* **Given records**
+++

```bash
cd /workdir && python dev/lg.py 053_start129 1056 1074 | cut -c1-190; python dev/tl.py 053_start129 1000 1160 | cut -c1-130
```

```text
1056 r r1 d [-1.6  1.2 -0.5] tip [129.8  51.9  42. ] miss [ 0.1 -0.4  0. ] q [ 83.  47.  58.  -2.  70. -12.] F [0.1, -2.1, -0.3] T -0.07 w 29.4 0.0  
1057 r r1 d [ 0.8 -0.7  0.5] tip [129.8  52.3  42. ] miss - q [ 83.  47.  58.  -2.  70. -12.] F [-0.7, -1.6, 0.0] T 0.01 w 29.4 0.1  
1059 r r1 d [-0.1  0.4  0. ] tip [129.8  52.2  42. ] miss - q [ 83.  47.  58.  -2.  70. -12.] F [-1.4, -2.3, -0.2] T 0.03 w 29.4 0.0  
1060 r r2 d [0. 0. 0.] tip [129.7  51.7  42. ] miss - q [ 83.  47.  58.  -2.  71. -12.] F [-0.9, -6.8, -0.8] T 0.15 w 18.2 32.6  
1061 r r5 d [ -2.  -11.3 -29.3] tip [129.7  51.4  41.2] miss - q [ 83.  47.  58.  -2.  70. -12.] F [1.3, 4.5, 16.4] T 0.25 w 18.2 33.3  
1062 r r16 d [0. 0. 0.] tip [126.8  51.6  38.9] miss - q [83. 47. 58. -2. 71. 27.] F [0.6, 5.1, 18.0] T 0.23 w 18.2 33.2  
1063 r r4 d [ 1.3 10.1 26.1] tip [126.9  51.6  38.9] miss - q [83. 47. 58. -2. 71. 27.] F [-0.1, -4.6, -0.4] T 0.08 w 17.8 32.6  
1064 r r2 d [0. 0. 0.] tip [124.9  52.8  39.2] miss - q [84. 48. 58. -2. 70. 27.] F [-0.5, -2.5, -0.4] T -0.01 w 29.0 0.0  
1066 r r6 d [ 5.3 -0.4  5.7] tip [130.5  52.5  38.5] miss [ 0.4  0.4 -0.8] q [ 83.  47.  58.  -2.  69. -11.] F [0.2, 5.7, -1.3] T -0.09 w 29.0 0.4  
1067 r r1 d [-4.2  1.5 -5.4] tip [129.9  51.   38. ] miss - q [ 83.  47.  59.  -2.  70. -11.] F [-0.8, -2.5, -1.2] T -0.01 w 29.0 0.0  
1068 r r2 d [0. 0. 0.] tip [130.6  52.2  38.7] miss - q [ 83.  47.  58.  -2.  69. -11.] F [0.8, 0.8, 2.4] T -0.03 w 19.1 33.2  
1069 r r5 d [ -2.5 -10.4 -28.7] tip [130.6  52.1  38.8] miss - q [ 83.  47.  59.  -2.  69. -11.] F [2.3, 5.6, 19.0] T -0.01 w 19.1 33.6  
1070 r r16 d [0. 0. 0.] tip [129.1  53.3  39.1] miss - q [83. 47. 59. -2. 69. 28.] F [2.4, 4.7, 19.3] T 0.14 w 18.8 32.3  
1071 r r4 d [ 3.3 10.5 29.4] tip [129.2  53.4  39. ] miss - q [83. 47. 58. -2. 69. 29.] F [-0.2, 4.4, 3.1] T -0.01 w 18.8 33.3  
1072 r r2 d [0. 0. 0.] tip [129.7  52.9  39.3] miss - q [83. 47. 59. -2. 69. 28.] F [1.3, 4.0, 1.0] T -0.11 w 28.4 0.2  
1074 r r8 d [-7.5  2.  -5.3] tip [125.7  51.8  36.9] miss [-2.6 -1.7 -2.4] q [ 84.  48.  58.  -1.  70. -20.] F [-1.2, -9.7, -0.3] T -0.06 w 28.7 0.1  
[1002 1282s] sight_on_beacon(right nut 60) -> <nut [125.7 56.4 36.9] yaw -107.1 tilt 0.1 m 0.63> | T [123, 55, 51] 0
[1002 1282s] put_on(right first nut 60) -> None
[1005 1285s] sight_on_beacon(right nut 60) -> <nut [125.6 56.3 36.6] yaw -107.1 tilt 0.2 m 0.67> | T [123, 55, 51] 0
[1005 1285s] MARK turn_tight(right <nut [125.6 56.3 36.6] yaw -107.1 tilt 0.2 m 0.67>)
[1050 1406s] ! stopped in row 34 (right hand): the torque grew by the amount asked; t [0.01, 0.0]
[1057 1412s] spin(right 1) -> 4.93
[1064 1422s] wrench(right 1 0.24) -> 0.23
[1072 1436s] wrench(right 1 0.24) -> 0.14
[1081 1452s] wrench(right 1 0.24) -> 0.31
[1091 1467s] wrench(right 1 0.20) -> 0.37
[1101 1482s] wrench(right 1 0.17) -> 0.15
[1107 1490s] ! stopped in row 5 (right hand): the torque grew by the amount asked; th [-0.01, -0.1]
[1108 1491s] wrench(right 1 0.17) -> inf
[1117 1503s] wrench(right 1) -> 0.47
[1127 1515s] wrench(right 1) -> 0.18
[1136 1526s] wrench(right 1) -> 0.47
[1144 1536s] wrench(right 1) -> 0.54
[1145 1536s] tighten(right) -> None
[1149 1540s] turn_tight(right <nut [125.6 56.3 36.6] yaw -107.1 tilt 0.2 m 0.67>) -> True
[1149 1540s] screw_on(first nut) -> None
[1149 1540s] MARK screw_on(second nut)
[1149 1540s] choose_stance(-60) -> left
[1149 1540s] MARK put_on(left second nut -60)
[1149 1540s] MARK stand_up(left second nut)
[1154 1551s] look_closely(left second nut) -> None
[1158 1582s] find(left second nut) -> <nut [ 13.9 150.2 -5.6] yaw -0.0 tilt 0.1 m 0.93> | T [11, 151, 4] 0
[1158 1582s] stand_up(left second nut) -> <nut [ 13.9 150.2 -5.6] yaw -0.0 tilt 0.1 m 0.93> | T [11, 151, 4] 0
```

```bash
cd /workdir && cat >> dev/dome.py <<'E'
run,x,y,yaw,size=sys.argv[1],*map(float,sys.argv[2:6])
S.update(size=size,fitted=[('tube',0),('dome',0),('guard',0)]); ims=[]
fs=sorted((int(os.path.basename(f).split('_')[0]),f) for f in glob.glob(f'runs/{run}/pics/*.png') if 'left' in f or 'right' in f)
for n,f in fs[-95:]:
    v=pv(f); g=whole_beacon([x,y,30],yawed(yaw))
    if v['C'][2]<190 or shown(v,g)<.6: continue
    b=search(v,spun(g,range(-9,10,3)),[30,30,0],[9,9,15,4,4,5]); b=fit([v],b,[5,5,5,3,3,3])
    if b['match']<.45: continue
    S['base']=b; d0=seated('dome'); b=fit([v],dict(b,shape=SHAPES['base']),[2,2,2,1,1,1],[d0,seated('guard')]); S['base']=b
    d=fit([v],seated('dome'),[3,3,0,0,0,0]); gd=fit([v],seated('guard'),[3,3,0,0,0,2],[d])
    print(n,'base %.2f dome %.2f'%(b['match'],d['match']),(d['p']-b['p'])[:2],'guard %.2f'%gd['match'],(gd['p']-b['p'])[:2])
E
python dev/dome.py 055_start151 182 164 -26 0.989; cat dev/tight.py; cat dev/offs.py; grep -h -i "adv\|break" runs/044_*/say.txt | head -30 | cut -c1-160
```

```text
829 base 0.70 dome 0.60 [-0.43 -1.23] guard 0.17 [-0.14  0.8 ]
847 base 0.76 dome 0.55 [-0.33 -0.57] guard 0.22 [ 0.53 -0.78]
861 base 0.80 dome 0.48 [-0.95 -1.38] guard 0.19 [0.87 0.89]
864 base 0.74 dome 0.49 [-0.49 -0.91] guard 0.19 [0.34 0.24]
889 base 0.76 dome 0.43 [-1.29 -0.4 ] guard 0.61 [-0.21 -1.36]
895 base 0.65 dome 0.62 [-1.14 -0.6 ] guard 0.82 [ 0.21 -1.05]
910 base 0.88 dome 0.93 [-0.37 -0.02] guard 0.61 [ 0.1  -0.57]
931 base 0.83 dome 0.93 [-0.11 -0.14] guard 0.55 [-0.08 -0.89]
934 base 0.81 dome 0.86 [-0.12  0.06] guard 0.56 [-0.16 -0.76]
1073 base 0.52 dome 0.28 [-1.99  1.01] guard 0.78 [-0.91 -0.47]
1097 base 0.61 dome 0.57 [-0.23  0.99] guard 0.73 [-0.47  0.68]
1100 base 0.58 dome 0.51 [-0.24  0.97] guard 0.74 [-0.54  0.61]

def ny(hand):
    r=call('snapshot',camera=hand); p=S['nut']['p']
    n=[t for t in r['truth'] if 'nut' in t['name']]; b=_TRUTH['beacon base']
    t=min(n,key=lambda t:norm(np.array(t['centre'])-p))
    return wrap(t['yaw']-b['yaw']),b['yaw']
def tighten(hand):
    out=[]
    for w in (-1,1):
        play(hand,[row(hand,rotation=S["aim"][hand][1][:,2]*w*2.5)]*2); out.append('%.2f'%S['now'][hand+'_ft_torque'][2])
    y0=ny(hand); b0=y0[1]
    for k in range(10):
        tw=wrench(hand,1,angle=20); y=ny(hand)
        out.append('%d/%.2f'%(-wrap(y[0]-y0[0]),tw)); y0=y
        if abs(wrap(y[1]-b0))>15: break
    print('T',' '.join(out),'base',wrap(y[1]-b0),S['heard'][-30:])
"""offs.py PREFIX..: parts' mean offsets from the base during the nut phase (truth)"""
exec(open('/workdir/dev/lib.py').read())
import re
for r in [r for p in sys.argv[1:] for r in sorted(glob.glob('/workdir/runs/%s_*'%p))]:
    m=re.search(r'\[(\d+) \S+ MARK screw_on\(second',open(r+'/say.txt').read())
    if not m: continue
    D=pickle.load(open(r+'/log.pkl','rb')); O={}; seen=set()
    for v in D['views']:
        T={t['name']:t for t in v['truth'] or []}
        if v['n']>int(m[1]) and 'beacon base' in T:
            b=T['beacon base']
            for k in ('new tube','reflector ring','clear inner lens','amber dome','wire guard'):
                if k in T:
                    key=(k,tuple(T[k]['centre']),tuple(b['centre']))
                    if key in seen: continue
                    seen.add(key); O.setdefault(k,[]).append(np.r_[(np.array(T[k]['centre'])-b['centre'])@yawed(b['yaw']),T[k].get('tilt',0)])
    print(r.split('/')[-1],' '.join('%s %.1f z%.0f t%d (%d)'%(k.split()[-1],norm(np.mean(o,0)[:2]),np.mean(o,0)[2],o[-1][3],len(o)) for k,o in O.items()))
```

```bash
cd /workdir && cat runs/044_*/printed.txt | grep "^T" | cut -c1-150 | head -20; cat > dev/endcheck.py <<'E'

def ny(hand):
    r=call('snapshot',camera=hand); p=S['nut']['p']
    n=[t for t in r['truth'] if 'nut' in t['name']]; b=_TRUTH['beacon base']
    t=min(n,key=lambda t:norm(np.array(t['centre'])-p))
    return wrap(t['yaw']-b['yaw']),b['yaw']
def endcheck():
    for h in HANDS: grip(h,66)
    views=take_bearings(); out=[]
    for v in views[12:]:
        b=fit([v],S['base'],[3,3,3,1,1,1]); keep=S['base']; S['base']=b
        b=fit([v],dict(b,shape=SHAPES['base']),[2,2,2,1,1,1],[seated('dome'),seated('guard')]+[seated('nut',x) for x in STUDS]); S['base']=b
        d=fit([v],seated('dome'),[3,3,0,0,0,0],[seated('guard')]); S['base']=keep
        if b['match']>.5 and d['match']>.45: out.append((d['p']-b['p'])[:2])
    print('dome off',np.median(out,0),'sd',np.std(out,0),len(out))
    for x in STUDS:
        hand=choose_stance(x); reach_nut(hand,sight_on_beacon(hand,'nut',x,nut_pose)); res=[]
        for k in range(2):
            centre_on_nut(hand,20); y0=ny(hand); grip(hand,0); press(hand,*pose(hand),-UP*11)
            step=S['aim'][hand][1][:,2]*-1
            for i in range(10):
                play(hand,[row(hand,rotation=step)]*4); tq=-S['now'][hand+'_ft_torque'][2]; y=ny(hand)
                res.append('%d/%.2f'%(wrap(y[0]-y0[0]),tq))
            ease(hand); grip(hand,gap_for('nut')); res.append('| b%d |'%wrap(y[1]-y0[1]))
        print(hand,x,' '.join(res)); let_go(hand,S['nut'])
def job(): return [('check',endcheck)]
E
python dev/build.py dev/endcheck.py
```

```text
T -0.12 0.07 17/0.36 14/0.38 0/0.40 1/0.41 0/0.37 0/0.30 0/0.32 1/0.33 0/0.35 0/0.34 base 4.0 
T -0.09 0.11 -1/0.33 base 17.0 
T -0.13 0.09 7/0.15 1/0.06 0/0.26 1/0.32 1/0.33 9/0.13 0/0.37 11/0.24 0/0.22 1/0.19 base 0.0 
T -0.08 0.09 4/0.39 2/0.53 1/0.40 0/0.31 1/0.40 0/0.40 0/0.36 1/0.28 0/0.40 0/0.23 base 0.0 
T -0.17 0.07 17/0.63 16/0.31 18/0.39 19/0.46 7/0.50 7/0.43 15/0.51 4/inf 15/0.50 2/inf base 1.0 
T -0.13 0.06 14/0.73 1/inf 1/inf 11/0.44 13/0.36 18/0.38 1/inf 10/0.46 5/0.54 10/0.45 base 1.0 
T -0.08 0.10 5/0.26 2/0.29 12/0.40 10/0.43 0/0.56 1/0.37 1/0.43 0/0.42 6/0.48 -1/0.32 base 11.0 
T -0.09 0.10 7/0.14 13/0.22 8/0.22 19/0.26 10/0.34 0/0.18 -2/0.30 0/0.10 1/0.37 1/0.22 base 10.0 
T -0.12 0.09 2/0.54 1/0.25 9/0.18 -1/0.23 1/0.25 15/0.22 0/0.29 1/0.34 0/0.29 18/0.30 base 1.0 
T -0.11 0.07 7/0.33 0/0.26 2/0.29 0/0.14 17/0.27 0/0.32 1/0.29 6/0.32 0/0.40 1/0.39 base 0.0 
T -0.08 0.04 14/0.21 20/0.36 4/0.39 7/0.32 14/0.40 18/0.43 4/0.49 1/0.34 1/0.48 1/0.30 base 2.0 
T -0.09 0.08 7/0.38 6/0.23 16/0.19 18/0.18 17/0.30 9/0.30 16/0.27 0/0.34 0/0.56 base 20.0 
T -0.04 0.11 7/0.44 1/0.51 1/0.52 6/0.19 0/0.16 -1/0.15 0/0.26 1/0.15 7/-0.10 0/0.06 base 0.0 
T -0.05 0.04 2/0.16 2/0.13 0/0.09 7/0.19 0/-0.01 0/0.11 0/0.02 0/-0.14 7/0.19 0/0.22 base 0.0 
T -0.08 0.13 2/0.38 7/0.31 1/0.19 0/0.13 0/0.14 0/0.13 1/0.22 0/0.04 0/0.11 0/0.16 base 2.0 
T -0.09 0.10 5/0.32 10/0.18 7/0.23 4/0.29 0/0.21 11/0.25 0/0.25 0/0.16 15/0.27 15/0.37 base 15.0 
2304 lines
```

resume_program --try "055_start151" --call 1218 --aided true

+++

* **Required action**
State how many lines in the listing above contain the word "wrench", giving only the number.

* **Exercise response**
11